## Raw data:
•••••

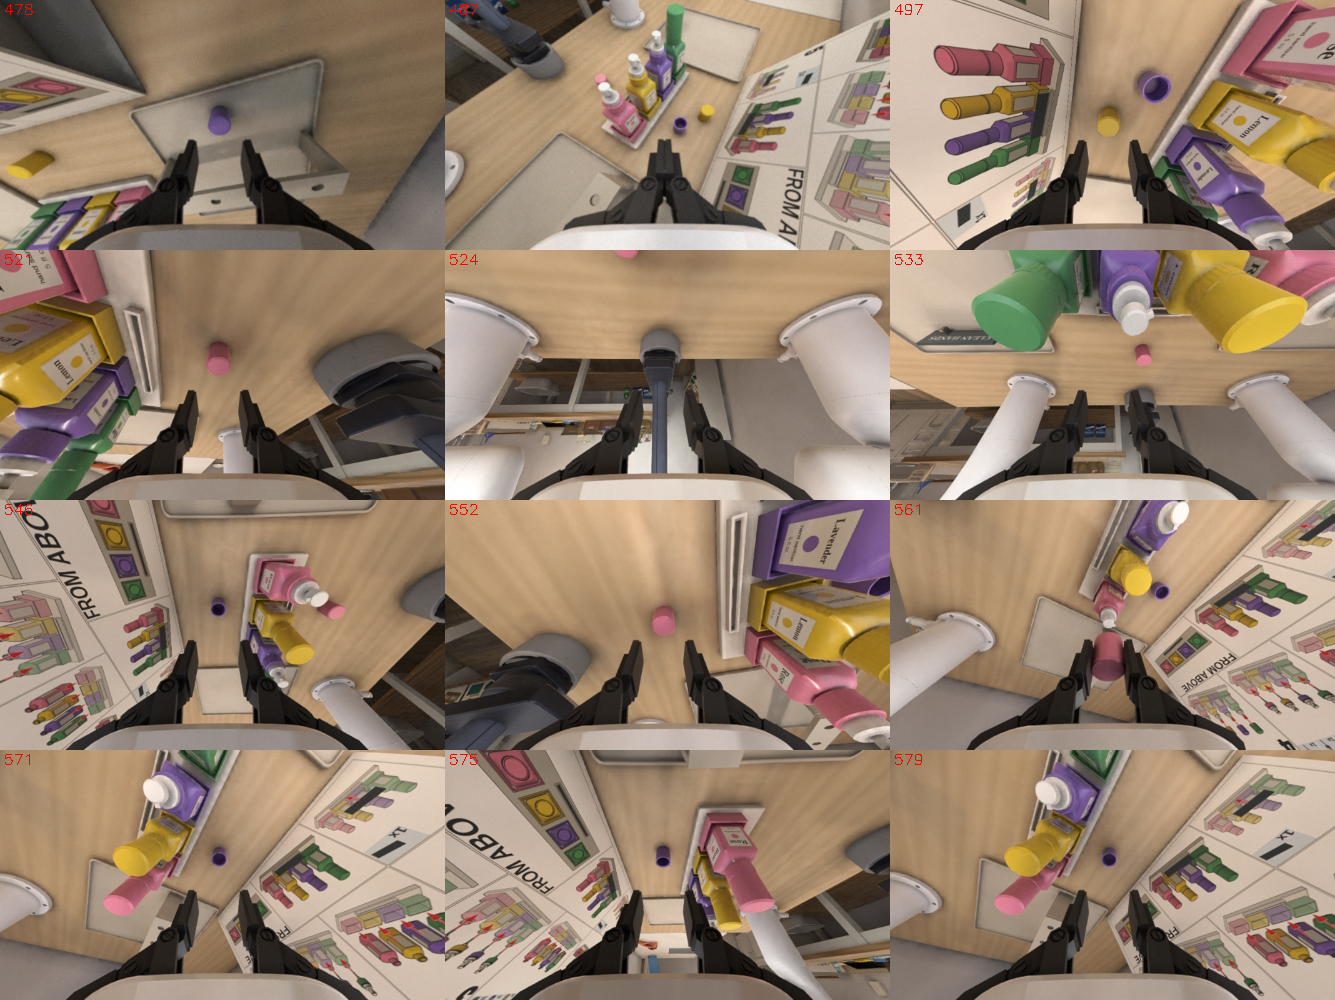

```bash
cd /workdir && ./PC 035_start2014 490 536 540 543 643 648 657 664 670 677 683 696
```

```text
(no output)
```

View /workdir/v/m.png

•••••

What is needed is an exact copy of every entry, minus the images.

```bash
cd /workdir && ./PC 035_start2014 490 536 540 543 643 648 657 664 670 677 683 696
```

```text
(no output)
```

View /workdir/v/m.png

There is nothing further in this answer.